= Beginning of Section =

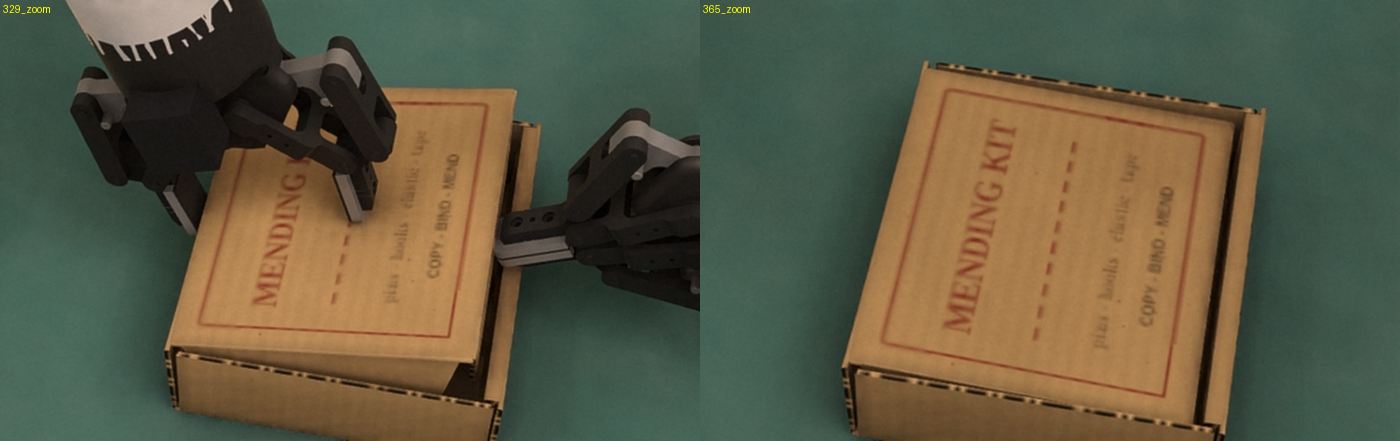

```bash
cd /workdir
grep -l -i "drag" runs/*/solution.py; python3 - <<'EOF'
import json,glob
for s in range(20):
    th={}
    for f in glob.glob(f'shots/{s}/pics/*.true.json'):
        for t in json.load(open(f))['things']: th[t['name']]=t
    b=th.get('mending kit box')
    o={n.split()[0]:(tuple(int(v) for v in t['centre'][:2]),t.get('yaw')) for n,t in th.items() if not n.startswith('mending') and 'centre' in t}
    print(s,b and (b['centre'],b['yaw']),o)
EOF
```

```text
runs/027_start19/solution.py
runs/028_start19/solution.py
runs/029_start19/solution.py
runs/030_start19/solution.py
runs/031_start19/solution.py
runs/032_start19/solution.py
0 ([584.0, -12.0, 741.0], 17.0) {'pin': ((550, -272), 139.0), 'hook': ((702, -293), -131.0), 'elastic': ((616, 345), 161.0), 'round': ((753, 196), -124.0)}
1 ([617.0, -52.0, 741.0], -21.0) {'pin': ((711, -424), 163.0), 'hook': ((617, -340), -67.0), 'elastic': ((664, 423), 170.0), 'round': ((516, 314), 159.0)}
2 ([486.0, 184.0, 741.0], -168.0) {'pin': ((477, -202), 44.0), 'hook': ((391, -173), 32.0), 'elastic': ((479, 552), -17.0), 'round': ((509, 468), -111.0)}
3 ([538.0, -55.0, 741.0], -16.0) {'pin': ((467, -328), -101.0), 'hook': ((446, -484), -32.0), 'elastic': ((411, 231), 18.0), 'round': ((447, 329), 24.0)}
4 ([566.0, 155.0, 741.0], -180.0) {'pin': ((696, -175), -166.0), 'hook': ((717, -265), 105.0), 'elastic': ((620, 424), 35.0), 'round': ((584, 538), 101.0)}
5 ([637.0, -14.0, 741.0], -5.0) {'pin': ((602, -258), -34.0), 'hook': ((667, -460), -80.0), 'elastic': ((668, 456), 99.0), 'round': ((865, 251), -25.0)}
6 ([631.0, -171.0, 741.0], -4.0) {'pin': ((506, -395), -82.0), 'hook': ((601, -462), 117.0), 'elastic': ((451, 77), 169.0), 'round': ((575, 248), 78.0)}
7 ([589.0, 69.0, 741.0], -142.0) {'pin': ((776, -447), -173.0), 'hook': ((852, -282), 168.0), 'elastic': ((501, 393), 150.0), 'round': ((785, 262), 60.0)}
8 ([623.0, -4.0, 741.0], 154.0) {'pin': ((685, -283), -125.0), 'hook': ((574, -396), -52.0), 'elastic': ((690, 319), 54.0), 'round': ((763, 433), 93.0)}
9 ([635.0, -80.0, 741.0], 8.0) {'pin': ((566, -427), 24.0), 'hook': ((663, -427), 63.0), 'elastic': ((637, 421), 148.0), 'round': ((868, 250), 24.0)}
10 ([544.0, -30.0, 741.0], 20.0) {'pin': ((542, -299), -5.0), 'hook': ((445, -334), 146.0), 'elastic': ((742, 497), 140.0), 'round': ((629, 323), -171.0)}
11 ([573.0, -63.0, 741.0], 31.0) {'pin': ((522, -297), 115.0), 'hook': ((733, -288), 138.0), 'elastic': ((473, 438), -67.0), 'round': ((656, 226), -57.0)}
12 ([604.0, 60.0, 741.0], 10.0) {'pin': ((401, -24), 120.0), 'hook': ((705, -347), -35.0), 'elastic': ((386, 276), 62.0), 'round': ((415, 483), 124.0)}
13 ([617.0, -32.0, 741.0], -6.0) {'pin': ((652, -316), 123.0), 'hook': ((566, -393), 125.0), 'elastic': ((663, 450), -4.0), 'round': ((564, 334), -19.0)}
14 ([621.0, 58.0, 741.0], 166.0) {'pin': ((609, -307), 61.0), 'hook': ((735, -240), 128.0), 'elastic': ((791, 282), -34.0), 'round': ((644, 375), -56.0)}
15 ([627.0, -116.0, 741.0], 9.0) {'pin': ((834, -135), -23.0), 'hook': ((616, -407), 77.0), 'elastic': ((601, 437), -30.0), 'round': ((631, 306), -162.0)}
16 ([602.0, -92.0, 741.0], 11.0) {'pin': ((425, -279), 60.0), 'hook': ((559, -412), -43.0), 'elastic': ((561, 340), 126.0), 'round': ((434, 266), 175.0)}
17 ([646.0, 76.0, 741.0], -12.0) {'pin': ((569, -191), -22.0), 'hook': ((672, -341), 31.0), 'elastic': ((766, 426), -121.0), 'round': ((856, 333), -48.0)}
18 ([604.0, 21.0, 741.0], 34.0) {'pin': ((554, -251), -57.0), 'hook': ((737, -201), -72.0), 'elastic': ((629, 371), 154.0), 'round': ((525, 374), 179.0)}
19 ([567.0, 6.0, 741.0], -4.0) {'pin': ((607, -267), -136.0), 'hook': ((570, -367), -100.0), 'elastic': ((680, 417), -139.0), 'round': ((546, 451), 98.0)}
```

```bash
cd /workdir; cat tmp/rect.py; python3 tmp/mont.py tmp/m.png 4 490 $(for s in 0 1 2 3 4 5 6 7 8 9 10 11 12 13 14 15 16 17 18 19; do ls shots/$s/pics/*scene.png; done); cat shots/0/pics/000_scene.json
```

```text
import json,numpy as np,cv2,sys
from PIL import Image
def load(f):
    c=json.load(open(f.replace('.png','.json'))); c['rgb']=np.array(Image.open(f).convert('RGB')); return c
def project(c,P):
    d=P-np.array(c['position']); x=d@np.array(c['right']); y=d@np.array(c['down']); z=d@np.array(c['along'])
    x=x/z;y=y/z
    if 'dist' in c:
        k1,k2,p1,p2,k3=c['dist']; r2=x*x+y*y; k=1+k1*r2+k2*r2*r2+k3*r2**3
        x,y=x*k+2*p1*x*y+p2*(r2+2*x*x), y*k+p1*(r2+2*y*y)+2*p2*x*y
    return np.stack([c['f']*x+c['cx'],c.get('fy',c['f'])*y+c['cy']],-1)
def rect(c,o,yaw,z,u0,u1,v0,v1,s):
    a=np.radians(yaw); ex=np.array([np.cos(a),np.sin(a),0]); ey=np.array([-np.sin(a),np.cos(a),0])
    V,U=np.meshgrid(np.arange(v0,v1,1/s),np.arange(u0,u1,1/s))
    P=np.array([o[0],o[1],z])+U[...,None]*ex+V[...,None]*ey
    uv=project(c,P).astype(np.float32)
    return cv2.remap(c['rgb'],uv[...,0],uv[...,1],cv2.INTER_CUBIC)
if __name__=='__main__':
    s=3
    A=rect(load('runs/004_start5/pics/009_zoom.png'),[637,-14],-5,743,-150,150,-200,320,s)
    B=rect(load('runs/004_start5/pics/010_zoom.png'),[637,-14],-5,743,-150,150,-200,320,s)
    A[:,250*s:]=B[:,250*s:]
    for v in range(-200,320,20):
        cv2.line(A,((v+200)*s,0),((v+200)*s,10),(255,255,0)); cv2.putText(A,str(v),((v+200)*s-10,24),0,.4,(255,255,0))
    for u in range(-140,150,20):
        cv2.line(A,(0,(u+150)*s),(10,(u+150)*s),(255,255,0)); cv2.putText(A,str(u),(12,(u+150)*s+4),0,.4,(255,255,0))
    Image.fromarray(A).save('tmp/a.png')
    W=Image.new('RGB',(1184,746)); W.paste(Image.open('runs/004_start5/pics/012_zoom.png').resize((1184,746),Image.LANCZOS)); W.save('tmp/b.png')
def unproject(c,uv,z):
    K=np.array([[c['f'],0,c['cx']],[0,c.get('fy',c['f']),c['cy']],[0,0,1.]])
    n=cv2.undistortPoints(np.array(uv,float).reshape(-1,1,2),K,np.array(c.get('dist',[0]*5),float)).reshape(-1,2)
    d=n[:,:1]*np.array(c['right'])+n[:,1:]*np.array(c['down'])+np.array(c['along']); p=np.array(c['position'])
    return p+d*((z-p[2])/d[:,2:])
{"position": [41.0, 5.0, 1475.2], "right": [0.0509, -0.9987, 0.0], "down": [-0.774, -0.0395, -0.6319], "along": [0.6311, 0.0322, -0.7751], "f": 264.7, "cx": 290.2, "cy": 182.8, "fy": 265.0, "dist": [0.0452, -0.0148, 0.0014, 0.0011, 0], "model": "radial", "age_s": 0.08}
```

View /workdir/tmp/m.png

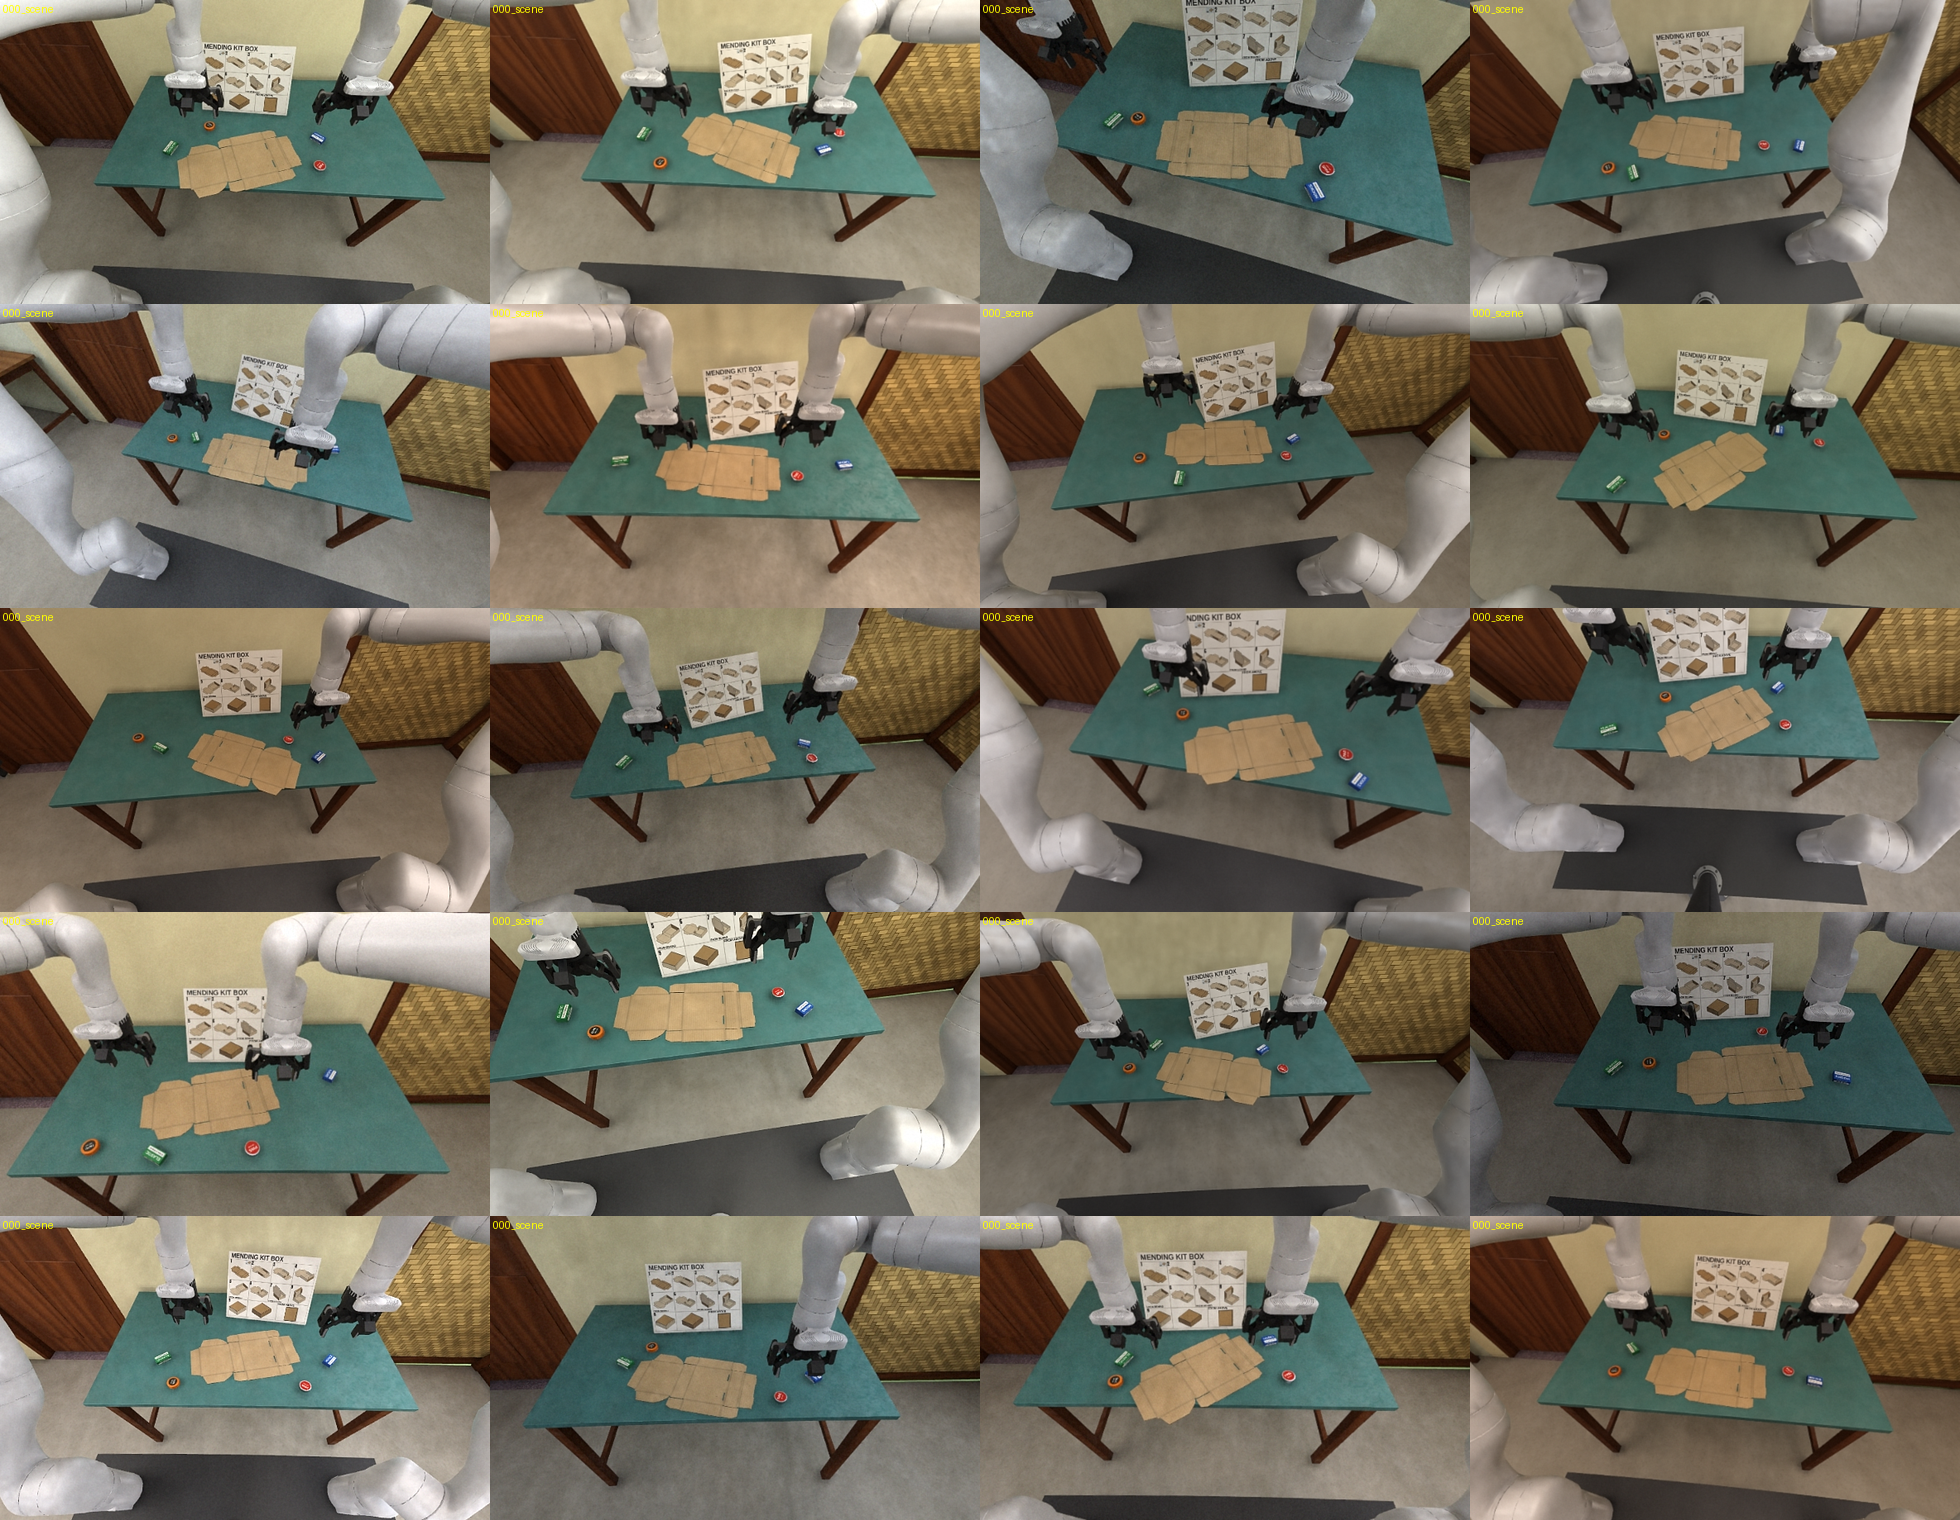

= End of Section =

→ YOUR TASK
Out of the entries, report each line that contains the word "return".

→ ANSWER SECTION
    c=json.load(open(f.replace('.png','.json'))); c['rgb']=np.array(Image.open(f).convert('RGB')); return c
    return np.stack([c['f']*x+c['cx'],c.get('fy',c['f'])*y+c['cy']],-1)
    return cv2.remap(c['rgb'],uv[...,0],uv[...,1],cv2.INTER_CUBIC)
    return p+d*((z-p[2])/d[:,2:])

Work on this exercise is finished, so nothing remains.